Statistical analysis of the Western Australian (WA) data using the software package, Primer, demonstrated, however, that the species composition of the catches reported by fishers within each of the bioregions had changed over time. The species that most characterized the changes were identified.  The analysis was unable, however, to distinguish whether change in species composition and abundance resulted from fishery practice, recording and reporting processes, management changes, changes in exploitation or targeting, environmental change or a combination of these factors. Thus, while change in species composition had occurred in each bioregion, it was possible that this was due simply to expansion of fisheries to exploit different species groups in different locations within each bioregion. It is also possible that improved reporting by fishers, i.e. reporting of catches at species rather than family level, may also have contributed to the apparent change in species composition.

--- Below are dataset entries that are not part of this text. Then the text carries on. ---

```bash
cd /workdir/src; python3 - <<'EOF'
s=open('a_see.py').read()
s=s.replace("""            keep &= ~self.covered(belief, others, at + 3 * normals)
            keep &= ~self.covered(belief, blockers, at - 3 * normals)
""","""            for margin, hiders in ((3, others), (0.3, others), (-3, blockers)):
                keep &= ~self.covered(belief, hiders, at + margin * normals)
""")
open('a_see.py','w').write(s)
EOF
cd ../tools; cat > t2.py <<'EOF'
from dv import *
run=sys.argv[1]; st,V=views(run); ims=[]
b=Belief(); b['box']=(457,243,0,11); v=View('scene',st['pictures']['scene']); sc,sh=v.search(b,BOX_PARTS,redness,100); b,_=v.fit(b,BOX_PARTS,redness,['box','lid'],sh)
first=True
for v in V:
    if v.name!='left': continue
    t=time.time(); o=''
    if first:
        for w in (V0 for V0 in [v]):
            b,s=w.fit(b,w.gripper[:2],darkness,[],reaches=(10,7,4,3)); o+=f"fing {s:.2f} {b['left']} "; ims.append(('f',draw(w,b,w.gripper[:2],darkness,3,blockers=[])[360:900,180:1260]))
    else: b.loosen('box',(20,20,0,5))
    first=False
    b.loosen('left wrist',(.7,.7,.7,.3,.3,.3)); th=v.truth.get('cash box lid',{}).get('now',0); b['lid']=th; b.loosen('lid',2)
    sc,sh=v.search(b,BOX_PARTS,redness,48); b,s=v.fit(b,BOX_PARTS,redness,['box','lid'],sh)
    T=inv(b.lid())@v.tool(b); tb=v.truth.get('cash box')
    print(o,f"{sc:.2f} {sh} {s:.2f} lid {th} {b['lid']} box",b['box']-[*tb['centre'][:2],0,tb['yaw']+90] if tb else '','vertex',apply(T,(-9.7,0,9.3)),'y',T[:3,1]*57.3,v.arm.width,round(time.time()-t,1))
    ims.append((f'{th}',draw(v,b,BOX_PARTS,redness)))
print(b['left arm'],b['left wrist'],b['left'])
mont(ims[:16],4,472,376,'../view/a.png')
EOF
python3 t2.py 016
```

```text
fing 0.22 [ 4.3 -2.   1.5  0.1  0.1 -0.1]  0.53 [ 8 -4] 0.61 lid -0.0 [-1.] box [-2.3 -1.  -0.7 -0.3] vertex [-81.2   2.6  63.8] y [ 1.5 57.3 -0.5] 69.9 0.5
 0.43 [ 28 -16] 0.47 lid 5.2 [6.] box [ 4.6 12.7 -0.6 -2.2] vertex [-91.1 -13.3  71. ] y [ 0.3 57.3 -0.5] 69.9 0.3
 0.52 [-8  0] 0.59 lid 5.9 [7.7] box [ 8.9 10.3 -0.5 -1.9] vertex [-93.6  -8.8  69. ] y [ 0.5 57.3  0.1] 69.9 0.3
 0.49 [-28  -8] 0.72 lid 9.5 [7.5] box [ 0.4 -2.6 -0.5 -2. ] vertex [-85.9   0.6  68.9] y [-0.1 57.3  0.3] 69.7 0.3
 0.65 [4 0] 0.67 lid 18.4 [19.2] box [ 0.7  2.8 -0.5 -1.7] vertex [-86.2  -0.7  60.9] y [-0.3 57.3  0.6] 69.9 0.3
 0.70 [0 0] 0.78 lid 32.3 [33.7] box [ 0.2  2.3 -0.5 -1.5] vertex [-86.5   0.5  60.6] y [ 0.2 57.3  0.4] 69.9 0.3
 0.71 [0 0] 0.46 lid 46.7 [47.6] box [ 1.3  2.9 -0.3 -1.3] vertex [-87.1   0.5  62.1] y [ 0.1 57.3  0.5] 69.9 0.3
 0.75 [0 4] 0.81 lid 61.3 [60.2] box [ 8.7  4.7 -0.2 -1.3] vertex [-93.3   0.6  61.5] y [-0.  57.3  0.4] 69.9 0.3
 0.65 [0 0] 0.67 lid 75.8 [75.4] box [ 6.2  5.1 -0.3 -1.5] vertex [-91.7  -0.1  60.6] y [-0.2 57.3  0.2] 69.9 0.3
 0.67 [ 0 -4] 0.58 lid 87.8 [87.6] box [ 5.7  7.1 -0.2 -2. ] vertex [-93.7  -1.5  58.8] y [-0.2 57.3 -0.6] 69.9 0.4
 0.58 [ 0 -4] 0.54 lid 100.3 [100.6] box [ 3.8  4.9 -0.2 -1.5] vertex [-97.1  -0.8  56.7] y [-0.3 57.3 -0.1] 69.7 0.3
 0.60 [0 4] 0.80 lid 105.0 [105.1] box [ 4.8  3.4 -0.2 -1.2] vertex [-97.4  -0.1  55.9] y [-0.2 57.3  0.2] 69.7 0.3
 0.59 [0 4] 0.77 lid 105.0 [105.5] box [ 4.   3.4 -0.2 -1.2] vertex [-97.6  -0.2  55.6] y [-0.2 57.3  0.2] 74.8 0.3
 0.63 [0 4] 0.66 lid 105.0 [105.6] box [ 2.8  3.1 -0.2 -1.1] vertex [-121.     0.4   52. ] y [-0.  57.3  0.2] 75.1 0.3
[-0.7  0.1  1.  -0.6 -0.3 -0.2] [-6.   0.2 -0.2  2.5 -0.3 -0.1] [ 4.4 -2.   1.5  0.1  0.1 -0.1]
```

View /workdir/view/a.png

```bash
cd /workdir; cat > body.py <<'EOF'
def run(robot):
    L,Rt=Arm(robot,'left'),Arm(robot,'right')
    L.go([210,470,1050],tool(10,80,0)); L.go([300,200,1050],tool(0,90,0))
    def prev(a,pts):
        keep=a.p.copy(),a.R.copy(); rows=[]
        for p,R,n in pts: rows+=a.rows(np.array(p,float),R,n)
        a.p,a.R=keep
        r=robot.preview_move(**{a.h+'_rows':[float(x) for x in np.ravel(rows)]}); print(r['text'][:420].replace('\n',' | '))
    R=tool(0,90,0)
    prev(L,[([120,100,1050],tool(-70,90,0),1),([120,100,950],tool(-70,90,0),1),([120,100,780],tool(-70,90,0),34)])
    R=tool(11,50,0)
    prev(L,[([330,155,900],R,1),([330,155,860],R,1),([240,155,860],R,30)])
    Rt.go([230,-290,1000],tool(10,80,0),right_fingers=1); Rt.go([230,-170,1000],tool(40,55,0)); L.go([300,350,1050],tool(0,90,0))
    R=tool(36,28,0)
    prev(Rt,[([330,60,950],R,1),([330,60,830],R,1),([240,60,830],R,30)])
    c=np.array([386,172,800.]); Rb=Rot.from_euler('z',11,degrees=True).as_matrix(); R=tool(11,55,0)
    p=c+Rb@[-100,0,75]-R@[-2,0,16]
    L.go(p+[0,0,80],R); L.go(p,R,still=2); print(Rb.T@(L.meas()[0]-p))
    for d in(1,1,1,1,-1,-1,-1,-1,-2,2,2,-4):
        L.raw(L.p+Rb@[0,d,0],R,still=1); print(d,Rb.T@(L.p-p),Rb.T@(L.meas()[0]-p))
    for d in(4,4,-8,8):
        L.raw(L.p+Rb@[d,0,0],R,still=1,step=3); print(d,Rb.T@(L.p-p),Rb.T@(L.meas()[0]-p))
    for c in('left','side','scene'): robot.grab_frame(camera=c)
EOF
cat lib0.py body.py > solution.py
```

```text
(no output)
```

This and other studies have demonstrated that data collected for key fished and non-fished stocks within an ecosystem should include time series of total catches and reliable relative abundance indices, samples of age, length and sex composition representative both of the catches of each fishing sector and of the wild stocks, and data from studies of population biology, i.e. growth, maturity, sex change, reproduction.  Where appropriate and cost-effective, fishery-dependent data should be augmented by fishery-independent relative abundance, age composition and biological data.  Limited recreational catch data are currently available, and current estimates of abundance, i.e. cpue data from commercial fishers, are likely to be influenced greatly by changes in fishing power and targeting by fishers. 

Management strategies for the West Coast Bioregion were explored in this study. Results of this exploration demonstrated that the indicators, reference points and decision rules that have been adopted by the Department of Fisheries Western Australia for the demersal scalefish fisheries of the West Coast Bioregion are likely to be highly effective. Thus, for Western Australia’s finfish fisheries, fishing mortality estimates appear currently to be more reliable indicators of fishery status than abundance estimates, where the reference points for those indicators are those determined from the estimates of natural mortality for the different species.  Reference points for spawning biomass such as maximum sustainable yield and virgin spawning biomass rely to a much greater extent on trends in relative abundance, estimates of which are unreliable due to a paucity of accurate abundance data. 

Environmental change may affect the growth, reproduction, and carrying capacity of the various stocks. Changes in growth and reproduction can be monitored by appropriate data collection and analysis using traditional methods of fish population biology.  Changes in carrying capacity will be more difficult to assess as determination of a stock-recruitment relationship is typically difficult to determine, even when this is assumed to be constant. Although it was not possible to distinguish between fishery and environmental effects, the study demonstrated that the management strategies, which had been accepted for use in the demersal scalefish fishery of the West Coast Bioregion, would be likely to continue to be effective if the species were affected by changes in biological characteristics or carrying capacity.

Keywords: Ecosystem, trophic level, mean maximum length, species composition.